Particle-in-cell Simulation of Processes in the Electron Gas

Authors I.I. Nikishkin, R.I. Kholodov
Affiliations

The Institute of Applied Physics, N.A.S. of Ukraine, 58, Petropavlivska St., 40000 Sumy, Ukraine

Е-mail ilya.nik1990@gmail.com
Issue Volume 13, Year 2021, Number 5
Dates Received 29 July 2021; revised manuscript received 20 October 2021; published online 25 October 2021
Citation I.I. Nikishkin, R.I. Kholodov, J. Nano- Electron. Phys. 13 No 5, 05022 (2021)
DOI https://doi.org/10.21272/jnep.13(5).05022
PACS Number(s) 41.20.Cv, 52.35.Fp, 52.65.Rr
Keywords Particle-in-cell, Kinetics, Plasma (13) , Natural oscillations, Simulation (34) .
Annotation

Elementary interaction processes of charged particles in an electron beam with a current of about 1 A are studied numerically concerning the electron cooling problem. A one-dimensional particle-in-cell code is used to consider the following processes: expansion of the free electron gas, temperature equalization in the electron gas, natural oscillations in quasi electron-positron and electron-proton gases. In this method, the free electron gas expands due to electrostatic repulsion between electrons at a constant total energy. The model of a free electron gas represented by computational particles in the form of endless plates is also solved analytically. In this case, the velocity deviation as a function of time and the distance between the charge centers of the two halves of the electron gas are found analytically.
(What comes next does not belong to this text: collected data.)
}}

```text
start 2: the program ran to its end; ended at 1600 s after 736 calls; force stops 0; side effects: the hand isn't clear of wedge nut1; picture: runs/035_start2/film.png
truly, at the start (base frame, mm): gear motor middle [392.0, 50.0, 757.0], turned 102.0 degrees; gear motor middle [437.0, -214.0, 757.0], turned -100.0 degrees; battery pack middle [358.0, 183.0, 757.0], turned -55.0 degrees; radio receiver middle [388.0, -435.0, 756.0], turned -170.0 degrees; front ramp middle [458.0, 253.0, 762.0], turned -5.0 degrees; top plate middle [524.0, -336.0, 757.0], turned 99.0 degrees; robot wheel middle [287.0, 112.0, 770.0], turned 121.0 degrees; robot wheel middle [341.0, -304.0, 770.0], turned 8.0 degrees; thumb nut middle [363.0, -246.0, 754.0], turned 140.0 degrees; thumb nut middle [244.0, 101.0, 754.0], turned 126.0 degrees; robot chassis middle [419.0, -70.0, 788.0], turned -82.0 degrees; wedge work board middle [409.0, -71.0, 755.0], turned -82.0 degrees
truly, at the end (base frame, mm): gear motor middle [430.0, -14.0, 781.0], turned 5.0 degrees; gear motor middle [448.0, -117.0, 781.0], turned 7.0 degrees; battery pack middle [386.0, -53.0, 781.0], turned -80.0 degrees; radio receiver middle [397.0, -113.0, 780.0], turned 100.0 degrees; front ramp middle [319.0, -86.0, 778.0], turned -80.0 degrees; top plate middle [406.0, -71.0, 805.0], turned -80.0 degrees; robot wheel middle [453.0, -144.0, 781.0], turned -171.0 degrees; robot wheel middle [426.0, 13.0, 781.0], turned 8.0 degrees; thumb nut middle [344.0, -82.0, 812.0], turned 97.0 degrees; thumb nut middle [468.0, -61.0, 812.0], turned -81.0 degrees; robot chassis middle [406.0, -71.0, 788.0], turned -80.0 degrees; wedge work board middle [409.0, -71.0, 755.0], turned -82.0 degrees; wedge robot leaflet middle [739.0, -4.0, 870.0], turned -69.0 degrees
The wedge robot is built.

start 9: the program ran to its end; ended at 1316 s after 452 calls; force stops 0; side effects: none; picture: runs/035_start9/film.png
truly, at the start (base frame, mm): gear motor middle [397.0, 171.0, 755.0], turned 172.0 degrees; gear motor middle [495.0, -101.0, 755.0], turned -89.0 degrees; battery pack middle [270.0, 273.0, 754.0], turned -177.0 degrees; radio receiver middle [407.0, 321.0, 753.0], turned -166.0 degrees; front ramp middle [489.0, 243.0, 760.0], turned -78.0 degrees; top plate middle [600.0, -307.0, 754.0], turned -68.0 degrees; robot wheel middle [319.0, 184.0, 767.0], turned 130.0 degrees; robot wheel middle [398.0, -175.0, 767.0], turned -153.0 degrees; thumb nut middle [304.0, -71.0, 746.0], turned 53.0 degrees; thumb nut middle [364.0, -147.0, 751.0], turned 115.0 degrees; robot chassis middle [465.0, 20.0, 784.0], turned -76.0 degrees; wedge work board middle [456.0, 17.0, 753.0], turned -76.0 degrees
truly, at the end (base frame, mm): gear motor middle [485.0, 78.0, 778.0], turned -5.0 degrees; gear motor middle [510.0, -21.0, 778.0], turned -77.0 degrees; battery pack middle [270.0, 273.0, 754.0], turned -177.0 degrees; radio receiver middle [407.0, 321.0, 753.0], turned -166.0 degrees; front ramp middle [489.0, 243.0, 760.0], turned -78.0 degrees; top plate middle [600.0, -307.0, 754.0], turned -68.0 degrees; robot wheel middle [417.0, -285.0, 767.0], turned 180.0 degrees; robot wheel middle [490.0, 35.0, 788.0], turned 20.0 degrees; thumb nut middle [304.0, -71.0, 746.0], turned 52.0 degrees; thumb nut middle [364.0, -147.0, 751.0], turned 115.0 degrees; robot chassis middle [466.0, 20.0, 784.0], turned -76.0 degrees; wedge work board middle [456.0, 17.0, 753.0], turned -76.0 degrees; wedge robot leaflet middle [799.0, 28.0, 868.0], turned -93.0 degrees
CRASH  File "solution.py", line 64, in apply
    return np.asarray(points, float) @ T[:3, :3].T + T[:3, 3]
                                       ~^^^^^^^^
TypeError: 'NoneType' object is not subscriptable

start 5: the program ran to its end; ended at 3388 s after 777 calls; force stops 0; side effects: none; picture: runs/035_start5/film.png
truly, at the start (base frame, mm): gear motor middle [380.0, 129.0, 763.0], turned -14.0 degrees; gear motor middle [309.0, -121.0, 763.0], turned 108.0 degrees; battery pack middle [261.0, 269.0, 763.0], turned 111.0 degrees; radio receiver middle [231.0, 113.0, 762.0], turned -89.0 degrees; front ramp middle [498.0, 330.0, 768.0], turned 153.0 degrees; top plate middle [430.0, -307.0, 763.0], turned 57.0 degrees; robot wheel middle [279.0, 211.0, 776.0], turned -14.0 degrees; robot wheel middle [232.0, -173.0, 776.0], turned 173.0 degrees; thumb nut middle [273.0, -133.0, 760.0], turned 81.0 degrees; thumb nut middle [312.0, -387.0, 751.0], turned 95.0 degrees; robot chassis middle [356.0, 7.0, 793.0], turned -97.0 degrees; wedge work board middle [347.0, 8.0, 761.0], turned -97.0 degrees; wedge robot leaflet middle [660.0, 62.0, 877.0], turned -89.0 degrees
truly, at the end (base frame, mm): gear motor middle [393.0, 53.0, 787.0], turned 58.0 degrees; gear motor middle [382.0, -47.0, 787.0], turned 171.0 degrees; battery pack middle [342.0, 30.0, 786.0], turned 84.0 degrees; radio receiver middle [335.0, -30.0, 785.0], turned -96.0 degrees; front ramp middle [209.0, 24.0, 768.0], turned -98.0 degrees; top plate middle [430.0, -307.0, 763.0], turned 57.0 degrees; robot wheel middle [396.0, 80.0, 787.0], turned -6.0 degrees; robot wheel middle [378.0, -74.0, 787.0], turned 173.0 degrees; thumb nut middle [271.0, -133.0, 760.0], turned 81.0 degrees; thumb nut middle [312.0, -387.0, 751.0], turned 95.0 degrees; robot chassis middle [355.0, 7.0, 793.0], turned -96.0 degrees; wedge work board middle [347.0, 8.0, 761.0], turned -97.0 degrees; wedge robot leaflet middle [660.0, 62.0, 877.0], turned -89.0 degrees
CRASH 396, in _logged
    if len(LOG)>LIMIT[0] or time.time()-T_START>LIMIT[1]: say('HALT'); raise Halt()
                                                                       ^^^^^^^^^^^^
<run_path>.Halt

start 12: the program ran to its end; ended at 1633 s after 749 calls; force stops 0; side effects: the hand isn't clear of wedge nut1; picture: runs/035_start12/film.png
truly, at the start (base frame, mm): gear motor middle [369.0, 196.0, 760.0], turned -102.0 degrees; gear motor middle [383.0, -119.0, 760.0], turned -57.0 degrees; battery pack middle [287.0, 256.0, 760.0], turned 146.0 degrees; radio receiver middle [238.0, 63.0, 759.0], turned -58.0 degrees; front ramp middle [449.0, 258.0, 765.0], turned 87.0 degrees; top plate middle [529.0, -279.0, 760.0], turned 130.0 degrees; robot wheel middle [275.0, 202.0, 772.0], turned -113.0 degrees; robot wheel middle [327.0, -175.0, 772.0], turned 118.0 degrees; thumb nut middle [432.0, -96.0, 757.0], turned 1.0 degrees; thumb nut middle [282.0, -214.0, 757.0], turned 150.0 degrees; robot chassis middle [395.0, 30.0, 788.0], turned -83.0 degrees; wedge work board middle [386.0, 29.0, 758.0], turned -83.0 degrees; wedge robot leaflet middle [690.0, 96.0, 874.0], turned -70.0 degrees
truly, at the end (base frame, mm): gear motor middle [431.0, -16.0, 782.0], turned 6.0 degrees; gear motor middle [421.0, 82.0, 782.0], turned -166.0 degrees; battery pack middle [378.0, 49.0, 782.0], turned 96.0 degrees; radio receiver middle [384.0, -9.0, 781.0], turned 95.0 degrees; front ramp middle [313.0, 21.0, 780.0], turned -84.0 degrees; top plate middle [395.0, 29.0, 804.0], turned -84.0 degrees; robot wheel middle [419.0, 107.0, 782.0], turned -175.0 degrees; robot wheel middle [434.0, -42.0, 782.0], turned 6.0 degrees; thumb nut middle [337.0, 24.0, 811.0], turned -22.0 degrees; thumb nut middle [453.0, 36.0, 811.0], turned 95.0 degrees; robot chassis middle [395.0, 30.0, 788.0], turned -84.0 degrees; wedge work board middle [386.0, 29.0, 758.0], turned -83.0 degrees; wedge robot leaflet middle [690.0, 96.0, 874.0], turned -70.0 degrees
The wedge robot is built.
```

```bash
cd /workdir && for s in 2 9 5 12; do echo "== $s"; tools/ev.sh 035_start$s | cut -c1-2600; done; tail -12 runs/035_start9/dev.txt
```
And this is compared with the result of the numerical calculation. If the electron gas is represented as two subsystems with different temperatures, this leads to temperature equalization in the simulation. The paper considers several cases with different initial temperature conditions and finds the relaxation time. The simulation result of electron-positron and electron-proton gases shows that their oscillations are accompanied by Landau damping. The spectral frequency distribution of these oscillations shows the maxima that correspond to theoretical estimates.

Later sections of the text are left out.